Tabcorp Holdings (TAH) 2015 AGM Report

Company/ASX Code : Tabcorp Holdings Limited (TAH)
Venue :
10am The Ballroom, Langham Hotel
1 Southgate Avenue, Southbank
Melbourne, Victoria
Monitor : Mr John Curry
AGM Details / NoM : Thursday 29th October, 2015
# of Attendees : 120 shareholders plus 150 visitors
# Holdings represented by ASA : 452
Value of Proxies : $8.97 million
# Shares Represented by ASA : 1.9 million
Market Capitalisation : $4 billion

Tabcorp looks to the Spring Racing Carnival

The profit after tax from continuing operations for Tabcorp in 2015 was $171.3 million – up 14.7%, with revenue up 5.7%. The fully franked dividend for the year was 20 cents per share, plus a special dividend of 30 cents per share paid in March 2015. The ASA congratulated the board on finding a capital management programme, via a renounceable rights issue, that allowed significant franking credits to be distributed to shareholders. For the past three years the ASA has been urging the Board to adopt such a programme.

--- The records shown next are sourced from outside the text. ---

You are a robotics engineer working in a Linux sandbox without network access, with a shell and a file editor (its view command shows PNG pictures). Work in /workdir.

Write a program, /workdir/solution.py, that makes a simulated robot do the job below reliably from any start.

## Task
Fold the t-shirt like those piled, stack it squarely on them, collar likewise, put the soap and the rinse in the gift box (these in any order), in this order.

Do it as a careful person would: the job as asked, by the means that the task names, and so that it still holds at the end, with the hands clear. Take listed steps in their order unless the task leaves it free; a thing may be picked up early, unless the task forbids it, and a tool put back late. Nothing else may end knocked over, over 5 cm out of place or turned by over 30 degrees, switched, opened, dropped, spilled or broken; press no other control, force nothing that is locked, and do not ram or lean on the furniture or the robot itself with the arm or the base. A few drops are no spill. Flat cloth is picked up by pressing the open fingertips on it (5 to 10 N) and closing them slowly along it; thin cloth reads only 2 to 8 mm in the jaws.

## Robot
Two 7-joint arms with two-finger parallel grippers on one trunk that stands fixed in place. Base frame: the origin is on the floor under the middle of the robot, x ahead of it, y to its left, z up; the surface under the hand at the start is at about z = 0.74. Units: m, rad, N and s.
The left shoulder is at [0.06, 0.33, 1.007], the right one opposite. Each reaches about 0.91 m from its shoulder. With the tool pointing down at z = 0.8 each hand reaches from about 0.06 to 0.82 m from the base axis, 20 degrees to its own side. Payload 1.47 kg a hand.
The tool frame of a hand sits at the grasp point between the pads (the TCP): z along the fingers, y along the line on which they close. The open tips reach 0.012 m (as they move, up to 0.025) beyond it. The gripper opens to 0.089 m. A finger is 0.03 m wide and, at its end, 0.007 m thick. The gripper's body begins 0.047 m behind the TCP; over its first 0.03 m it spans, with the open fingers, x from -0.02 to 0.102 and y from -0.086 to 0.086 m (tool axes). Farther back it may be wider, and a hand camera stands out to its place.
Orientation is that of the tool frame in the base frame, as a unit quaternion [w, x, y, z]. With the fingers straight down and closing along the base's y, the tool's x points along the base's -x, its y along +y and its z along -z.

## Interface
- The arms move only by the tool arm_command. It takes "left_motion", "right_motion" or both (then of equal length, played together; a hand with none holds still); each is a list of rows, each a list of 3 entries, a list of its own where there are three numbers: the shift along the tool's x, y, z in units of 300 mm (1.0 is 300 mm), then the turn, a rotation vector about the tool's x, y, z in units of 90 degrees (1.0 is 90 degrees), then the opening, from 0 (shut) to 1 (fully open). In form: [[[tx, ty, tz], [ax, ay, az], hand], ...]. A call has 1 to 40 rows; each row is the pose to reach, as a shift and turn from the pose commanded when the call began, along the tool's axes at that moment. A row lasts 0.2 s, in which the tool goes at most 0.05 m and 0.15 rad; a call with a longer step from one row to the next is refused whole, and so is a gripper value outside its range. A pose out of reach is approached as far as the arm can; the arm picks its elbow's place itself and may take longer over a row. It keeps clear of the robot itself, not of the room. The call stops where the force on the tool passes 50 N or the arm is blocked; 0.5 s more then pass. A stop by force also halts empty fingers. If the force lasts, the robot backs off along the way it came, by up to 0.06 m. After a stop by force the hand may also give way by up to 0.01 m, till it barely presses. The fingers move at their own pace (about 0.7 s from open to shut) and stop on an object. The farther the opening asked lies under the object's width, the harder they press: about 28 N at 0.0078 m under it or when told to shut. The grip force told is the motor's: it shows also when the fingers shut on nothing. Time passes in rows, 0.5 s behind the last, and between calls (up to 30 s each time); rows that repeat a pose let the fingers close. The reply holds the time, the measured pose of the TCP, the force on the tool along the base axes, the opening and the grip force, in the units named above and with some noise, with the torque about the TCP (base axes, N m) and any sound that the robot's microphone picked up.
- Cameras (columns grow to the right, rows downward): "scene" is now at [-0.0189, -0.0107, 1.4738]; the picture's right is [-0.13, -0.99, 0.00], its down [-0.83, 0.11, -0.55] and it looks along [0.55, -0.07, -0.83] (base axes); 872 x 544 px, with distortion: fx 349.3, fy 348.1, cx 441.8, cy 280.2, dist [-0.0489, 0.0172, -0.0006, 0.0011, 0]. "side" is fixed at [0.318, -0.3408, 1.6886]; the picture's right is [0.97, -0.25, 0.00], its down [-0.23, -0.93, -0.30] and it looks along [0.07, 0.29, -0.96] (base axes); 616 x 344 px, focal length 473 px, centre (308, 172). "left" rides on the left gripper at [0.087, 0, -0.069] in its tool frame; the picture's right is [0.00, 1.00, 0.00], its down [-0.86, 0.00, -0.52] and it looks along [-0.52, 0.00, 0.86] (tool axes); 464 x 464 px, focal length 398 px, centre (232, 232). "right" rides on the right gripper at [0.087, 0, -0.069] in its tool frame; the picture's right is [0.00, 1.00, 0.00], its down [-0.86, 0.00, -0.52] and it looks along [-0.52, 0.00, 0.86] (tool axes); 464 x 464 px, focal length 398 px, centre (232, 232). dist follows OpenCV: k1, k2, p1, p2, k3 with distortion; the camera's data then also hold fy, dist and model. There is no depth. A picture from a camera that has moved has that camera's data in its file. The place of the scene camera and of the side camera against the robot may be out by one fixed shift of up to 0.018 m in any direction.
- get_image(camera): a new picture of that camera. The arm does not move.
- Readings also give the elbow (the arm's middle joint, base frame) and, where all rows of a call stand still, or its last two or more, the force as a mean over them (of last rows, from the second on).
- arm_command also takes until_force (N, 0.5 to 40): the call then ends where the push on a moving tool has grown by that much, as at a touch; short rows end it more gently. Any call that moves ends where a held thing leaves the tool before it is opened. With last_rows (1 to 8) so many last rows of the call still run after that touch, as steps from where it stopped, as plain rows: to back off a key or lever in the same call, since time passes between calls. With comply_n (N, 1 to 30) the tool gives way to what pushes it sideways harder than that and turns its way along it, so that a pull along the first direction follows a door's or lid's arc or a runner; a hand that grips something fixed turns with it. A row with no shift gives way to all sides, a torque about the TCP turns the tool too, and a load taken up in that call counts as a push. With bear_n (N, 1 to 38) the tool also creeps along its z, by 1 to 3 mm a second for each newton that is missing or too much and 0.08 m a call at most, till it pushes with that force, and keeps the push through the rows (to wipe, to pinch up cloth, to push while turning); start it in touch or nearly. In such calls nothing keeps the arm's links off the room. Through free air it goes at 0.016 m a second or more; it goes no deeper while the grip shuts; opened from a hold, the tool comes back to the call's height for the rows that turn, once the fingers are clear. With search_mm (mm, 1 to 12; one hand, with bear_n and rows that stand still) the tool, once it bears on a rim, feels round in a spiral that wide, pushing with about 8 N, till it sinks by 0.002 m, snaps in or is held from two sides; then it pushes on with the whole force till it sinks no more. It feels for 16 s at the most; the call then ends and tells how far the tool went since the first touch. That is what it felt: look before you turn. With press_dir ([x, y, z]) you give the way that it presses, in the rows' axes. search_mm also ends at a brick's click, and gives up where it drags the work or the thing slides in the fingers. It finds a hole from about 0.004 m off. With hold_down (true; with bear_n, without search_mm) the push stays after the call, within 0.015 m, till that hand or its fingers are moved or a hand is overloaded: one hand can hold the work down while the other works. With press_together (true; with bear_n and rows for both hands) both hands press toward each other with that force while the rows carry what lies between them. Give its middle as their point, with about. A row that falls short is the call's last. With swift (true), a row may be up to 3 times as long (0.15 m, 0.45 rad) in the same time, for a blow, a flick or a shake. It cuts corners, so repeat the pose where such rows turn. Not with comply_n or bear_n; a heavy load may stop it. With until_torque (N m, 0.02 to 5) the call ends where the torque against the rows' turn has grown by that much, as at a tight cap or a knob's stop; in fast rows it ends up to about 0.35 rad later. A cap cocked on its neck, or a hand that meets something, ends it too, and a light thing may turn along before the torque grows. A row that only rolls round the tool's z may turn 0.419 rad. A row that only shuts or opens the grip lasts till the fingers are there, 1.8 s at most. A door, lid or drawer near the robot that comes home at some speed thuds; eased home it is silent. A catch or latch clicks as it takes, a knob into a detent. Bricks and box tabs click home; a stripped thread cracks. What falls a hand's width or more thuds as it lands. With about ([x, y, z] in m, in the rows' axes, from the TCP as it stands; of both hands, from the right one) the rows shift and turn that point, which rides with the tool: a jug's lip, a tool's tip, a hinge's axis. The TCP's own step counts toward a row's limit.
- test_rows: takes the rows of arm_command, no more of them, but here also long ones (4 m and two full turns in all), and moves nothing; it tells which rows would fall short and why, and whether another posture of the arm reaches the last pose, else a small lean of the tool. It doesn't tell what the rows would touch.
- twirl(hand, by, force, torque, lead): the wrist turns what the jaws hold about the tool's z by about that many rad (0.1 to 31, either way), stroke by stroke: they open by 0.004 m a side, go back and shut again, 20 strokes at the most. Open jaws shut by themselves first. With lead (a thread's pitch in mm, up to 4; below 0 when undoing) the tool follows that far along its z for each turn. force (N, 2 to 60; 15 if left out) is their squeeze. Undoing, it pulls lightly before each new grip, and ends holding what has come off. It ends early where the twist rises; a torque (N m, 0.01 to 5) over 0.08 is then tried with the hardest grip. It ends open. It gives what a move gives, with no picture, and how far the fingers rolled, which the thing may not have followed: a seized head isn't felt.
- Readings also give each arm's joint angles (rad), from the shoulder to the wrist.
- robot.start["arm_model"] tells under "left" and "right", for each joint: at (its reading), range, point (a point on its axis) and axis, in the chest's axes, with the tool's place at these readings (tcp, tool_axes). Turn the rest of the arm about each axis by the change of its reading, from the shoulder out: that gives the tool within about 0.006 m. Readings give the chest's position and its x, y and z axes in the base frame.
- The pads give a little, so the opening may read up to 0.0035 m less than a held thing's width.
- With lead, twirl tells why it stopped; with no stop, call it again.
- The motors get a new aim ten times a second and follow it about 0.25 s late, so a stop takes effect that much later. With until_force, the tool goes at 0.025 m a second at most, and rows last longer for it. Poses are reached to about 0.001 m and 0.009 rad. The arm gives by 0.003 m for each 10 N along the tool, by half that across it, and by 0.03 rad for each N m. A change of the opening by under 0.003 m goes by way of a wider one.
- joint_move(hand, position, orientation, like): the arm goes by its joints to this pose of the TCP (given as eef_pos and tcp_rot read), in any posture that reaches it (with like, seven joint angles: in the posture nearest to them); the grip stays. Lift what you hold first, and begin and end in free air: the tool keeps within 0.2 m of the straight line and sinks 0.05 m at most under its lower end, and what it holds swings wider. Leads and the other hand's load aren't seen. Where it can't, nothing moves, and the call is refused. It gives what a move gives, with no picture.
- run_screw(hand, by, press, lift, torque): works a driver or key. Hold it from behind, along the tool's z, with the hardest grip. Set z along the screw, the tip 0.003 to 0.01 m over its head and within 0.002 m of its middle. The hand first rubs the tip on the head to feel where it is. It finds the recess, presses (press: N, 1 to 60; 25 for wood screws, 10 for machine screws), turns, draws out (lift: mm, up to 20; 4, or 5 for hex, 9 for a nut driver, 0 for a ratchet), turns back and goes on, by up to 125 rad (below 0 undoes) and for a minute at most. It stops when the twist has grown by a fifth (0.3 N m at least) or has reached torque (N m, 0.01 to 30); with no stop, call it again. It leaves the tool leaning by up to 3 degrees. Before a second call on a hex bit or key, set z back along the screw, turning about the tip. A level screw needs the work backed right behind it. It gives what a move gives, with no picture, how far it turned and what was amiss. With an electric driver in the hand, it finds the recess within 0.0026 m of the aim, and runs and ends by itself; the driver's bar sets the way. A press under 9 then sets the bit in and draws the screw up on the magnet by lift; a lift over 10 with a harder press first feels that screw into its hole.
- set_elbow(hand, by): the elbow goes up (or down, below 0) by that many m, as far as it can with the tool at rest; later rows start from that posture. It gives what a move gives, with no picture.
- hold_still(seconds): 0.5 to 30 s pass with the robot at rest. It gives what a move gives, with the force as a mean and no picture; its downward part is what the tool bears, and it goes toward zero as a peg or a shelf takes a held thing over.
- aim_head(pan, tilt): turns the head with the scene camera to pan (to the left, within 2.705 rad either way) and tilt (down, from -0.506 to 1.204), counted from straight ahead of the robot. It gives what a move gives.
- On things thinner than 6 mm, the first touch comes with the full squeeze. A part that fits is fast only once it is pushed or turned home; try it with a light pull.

Tabcorp is pleased to see that a government review is proposed into illegal offshore wagering and hopefully this will also lead to a level playing field in Australia. The Northern Territory has licensed bookmakers that pay a fraction of the tax that applies in other Australian States.

Tabcorp has appealed to the High Court claiming $686 million as a result of cancellation of arrangements with the Victorian government some years ago. The hearing is scheduled to commence on 10 November 2015.

Revenue for the three months ended 30 September 2015 was 1.1% ahead of the revenue earned in the first quarter last year.

The senior management team is made up of 33% female employees and the target is 40% by 2018.

The ASA voted undirected proxies for the re-election of Elmer Funke Kupper and the resolution was approved by 85% of voting shareholders.

The ASA voted undirected proxies in favour of the re-election of Stephen Gregg as a director. However the ASA noted that Mr Gregg only owns 15,000 shares in Tabcorp and ASA guidelines state that after three years a non-executive director should hold shares equal to one year’s director’s fees. In his case this would equal about 29,000 shares. Mr Gregg was re-elected by 99% of voting shareholders.

The ASA voted undirected proxies against adoption of the Remuneration Report. In the view of the ASA the term of the Long Term Incentive Plan (LTI) should be four years – not three, and there is only one performance hurdle being Total Shareholder Return. The ASA believes an additional performance hurdle should be adopted. The ASA also opposed vesting 50% of the LTI when the 50th percentile of the comparator group is reached. ASA guidelines recommend 30%. The ASA pointed out that Mr Funke Kupper is a Director of Tabcorp and is also CEO of ASX Limited. ASX commences vesting at a lower level of 25%. The resolution was approved by 94 % of voting shareholders.

The ASA voted undirected proxies against the resolution to grant performance rights to the Managing Director, because of the deficiencies mentioned in comments covering the Remuneration Report. The resolution was approved by 89% of voting shareholders.

The Chairman advised that from the 2016 year, market value will be used for assessing the number of performance grants for executives, rather than the fair value used at present.

Resolution 5 sought approval to grant additional equity to the Managing Director following the rights issue in March, to restore value to his earlier grants.

The Chairman explained that on the basis of proxies held, the resolution would have passed, but there was concern amongst some proxy advisers that the resolution should not proceed and the resolution was withdrawn.

The ASA representative was the only person to ask questions and make comments at the meeting.